Some of Australia's top cops
now say that the public disclosure of the undercover strategies
could put lives at risk and jeopardise future operations.
A Victoria Police spokesman
said some investigations in Australia had already been stopped
for fear they could be compromised by publicity about undercover
methods.
The investigation techniques
pioneered by RCMP officers in Vancouver are designed to lure
confessions out of criminals.
It involves police officers
pretending to be hard-core criminals and is played out in what
is called "Mr. Big" undercover scenarios.
One of the most significant
successes of the "Mr Big" technique resulted in confessions
from Sebastian Burns and Atif Rafay, who were charged with the
triple-murders involving members of Rafay's family.

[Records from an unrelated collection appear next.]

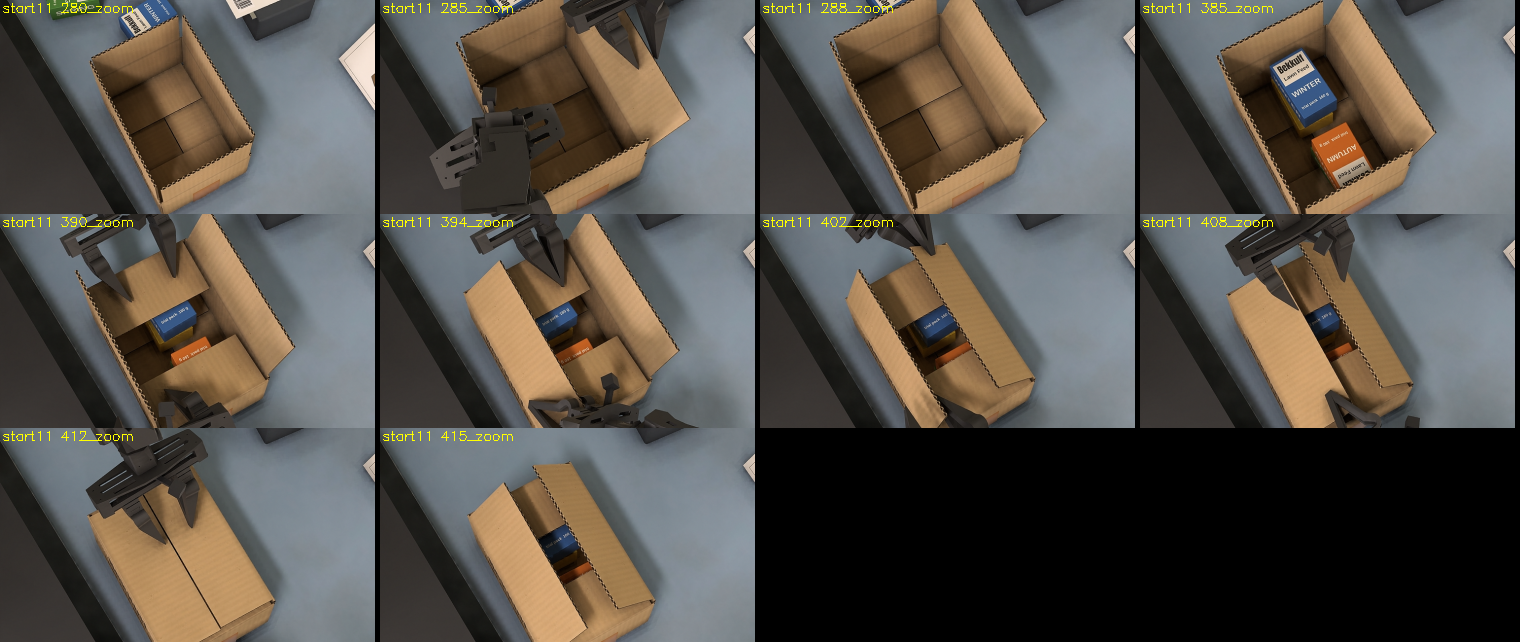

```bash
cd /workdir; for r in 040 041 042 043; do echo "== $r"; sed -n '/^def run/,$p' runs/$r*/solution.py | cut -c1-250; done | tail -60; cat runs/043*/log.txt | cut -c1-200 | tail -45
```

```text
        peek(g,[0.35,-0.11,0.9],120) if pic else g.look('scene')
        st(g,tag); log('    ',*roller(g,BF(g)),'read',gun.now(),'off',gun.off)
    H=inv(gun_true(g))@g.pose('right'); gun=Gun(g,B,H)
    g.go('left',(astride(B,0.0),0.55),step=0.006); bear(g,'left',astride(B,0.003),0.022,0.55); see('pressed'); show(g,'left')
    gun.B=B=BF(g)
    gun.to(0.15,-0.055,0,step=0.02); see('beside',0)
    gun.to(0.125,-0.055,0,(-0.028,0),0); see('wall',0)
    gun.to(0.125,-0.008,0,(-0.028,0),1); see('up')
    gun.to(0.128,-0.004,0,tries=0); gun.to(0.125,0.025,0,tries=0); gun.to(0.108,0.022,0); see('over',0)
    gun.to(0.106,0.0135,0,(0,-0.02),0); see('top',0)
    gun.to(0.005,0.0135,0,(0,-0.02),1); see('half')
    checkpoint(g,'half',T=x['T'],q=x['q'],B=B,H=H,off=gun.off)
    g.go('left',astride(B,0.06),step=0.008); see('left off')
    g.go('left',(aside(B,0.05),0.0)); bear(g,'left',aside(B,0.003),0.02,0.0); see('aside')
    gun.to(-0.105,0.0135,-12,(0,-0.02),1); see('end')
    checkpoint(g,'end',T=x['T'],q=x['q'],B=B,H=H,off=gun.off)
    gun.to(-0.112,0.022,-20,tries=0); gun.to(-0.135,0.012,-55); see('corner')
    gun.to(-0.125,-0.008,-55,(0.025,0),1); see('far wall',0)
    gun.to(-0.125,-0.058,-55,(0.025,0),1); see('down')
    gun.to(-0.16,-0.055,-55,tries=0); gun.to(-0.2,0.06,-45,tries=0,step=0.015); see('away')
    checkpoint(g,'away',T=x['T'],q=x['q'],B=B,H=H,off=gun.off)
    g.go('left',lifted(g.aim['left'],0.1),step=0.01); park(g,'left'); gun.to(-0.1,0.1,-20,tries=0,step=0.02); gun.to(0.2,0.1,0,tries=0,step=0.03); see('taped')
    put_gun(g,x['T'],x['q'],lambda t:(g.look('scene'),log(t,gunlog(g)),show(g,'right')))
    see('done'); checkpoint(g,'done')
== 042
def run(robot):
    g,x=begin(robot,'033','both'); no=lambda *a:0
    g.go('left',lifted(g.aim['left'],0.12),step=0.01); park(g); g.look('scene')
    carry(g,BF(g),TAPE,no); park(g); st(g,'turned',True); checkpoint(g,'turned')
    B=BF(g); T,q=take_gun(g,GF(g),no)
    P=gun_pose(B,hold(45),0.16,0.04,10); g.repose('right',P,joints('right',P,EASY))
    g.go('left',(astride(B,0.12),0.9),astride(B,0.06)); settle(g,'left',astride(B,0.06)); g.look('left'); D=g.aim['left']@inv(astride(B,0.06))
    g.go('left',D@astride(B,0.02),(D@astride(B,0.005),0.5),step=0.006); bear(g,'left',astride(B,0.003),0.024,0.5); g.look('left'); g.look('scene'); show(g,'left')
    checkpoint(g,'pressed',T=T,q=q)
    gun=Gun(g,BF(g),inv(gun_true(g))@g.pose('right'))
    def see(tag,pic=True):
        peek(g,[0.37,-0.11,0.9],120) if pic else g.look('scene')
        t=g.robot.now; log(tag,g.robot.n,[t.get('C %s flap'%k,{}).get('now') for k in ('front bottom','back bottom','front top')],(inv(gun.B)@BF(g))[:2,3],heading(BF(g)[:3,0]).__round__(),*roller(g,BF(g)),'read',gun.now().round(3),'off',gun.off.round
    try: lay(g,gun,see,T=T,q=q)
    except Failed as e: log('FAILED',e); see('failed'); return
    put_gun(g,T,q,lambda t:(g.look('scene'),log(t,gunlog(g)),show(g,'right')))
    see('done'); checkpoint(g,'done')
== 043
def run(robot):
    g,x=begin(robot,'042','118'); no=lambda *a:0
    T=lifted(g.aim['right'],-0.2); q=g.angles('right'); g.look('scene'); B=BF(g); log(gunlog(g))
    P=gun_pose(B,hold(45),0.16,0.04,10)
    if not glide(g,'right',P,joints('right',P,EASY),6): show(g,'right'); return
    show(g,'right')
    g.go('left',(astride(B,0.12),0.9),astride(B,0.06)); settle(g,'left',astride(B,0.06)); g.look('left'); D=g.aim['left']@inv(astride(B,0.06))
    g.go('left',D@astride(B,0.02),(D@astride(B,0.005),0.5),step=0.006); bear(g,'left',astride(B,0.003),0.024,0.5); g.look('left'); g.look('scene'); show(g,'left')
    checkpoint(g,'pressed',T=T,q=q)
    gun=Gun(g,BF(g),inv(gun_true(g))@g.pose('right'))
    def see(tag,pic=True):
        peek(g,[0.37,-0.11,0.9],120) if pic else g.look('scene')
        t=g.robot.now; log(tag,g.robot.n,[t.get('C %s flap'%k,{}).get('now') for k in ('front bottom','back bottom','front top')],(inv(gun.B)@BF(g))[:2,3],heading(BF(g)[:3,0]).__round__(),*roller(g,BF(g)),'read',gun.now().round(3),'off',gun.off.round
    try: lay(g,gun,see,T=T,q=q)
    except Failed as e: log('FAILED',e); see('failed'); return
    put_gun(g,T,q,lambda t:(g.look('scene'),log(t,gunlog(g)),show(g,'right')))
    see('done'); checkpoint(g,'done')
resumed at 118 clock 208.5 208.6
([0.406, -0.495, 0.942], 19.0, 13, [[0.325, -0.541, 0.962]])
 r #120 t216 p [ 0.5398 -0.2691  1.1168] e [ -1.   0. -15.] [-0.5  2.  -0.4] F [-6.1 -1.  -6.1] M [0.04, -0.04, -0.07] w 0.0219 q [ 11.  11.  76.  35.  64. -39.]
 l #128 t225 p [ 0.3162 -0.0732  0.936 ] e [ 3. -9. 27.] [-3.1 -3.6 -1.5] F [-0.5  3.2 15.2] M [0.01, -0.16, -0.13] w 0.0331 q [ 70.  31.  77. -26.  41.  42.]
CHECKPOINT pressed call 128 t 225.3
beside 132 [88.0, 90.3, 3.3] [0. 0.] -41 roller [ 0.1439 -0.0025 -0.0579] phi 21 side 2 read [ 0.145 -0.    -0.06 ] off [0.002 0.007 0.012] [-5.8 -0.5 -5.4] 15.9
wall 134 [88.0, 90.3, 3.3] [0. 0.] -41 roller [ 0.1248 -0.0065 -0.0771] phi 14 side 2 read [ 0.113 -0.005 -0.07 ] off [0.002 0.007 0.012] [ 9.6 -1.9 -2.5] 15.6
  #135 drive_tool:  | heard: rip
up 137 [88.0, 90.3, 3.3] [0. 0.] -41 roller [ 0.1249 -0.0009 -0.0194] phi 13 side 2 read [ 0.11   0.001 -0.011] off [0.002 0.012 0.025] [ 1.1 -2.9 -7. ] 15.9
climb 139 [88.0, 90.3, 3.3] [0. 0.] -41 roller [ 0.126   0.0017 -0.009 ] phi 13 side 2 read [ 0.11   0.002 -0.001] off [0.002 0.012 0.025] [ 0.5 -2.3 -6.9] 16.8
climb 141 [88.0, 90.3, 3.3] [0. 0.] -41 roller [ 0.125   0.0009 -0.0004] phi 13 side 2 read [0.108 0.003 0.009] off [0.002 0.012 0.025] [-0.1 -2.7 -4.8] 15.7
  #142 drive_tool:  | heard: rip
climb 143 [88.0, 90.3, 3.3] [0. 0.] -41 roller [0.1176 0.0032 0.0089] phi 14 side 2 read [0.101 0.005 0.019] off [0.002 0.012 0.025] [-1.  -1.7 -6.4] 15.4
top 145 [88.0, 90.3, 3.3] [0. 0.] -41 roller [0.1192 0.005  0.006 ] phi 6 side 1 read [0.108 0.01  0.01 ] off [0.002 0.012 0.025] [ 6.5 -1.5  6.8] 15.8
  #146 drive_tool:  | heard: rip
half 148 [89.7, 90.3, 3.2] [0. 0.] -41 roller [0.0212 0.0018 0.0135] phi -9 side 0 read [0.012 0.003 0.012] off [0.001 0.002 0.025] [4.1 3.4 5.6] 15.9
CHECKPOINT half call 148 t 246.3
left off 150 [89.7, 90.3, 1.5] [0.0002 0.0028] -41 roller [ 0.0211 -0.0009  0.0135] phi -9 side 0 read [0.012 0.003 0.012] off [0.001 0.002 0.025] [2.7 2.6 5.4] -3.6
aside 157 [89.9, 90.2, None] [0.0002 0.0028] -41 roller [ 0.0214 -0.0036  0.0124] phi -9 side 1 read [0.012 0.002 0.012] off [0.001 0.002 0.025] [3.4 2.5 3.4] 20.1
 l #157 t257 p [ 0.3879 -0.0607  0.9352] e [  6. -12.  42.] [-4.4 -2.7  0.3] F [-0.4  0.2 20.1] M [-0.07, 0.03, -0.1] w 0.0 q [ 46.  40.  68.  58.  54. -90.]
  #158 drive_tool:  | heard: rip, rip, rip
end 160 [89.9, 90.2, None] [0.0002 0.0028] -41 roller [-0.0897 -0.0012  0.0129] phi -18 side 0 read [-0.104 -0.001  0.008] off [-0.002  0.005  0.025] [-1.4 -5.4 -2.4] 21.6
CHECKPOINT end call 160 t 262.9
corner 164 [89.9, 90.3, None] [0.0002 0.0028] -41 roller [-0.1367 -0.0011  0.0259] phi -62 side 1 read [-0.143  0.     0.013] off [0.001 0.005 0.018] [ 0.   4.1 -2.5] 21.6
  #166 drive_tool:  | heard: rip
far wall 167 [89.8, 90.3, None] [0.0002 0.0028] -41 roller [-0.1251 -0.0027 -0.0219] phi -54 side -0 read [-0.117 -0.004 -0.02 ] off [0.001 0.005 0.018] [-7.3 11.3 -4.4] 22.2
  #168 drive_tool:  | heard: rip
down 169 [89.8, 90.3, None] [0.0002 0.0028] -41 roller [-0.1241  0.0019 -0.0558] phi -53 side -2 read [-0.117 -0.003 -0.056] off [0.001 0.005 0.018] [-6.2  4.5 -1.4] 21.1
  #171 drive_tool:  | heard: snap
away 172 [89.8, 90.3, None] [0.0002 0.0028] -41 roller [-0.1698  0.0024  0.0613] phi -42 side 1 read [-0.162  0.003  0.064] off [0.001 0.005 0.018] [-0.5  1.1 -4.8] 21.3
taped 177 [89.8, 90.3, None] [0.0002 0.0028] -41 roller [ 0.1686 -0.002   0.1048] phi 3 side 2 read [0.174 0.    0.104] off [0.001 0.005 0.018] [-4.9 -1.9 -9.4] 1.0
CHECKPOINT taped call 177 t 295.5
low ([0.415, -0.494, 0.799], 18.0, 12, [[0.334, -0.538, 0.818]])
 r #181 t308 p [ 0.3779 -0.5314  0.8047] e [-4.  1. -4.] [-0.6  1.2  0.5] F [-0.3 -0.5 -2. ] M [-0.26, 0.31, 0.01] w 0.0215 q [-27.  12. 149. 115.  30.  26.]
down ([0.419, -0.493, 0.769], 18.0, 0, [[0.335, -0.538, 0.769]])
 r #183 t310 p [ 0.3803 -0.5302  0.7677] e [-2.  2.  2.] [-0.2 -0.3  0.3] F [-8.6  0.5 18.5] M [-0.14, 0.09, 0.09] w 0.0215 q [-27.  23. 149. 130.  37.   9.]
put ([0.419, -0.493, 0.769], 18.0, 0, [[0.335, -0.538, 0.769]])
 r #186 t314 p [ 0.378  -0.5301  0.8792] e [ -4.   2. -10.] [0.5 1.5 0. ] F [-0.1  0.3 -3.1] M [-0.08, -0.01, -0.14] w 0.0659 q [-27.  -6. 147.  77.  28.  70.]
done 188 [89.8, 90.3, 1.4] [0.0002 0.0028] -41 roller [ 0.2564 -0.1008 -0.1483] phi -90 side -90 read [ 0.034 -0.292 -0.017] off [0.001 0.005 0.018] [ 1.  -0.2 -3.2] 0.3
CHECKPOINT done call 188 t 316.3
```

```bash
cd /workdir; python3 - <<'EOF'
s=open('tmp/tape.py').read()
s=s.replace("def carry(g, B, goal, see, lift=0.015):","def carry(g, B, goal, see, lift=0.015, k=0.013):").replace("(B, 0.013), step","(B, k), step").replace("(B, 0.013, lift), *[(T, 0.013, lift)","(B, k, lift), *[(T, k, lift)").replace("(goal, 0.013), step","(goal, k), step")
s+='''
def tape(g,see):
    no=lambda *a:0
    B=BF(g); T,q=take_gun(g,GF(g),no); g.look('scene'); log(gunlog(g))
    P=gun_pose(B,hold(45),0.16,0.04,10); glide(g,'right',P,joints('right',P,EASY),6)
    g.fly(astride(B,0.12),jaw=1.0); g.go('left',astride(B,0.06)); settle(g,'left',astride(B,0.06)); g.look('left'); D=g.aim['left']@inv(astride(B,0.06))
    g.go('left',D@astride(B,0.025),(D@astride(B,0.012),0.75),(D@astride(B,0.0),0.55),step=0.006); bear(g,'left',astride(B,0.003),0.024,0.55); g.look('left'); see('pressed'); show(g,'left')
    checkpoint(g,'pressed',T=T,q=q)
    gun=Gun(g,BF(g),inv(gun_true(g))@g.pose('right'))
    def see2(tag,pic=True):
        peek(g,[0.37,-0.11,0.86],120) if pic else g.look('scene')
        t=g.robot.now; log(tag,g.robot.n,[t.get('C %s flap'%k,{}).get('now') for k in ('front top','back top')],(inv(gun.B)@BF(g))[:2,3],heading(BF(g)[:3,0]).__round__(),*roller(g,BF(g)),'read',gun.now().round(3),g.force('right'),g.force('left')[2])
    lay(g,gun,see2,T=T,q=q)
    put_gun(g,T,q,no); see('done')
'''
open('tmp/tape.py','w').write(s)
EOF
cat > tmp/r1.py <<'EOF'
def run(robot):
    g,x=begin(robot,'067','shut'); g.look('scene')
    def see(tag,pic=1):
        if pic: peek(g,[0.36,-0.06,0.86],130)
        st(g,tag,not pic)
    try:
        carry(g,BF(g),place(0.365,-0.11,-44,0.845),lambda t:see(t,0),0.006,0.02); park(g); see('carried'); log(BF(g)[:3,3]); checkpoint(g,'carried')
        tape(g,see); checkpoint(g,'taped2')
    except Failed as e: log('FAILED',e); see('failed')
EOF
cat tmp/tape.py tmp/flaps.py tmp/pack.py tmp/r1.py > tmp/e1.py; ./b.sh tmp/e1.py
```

The two were found guilty last
summer of killing Tariq Rafay, his wife Sultana and their 20-year-old
autistic daughter, Basma. The victims were found beaten to death
with baseball bats in their suburban Seattle home in July, 1994.
They were killed for insurance money.
The men, both 28, will spend
the rest of their lives in a U.S. prison with no chance of parole.
Burns and Rafay fled to their
native West Vancouver after the killings which triggered a RCMP
sting investigation.
Police officers (whose identities
have been protected by the court) posed as shadowy gangsters
who at first pretended they wanted to invest in a film the young
men dreamed of making.
Later, the officers told the
suspects they were well-connected criminals and wanted the young
men to join their network. But first they had to come clean with
their respective pasts and admit to any crimes.
In a series of secretly videotaped
encounters at hotel rooms from Whistler to Victoria, the young
men admitted to killing the Rafay family. Canada eventually agreed
to deport the pair to the United States but only after securing
a guarantee that the young men would not face the death penalty.
The RCMP has a perfect record
in convicting suspects who have fallen into this trap.
The techniques made headlines
in Australia recently after The Age newspaper successfully sought
the lifting of a court ban on reporting on the undercover methods.
But the paper chose not to
reveal details of the police tactics to avoid compromising sensitive
investigations.
Victoria Police spokesman Stephen
Linnell said the force was "clearly disappointed" by
the appeal outcome.
"These investigations
have been highly successful, and they're not the sort of thing
we wanted discussed widely in public," Linnell said.
There have been at least three
recent murder convictions in Victoria based on confessions obtained
by undercover police using the method to win the confidence of
offenders.
Australian critics of the controversial
tactics claim they are unfair because they involve suspects being
questioned without being warned of their rights.
Victorian Law Institute president
Chris Dale said the covert techniques strike at the very heart
of the judicial system." It completely short-circuits the
safeguards that operate within our system to protect people charged
with crimes," he was quoted as saying.
Australian Police Association
secretary Paul Mullet said the "crime boss" technique
to solve crimes is a vital policing tactic.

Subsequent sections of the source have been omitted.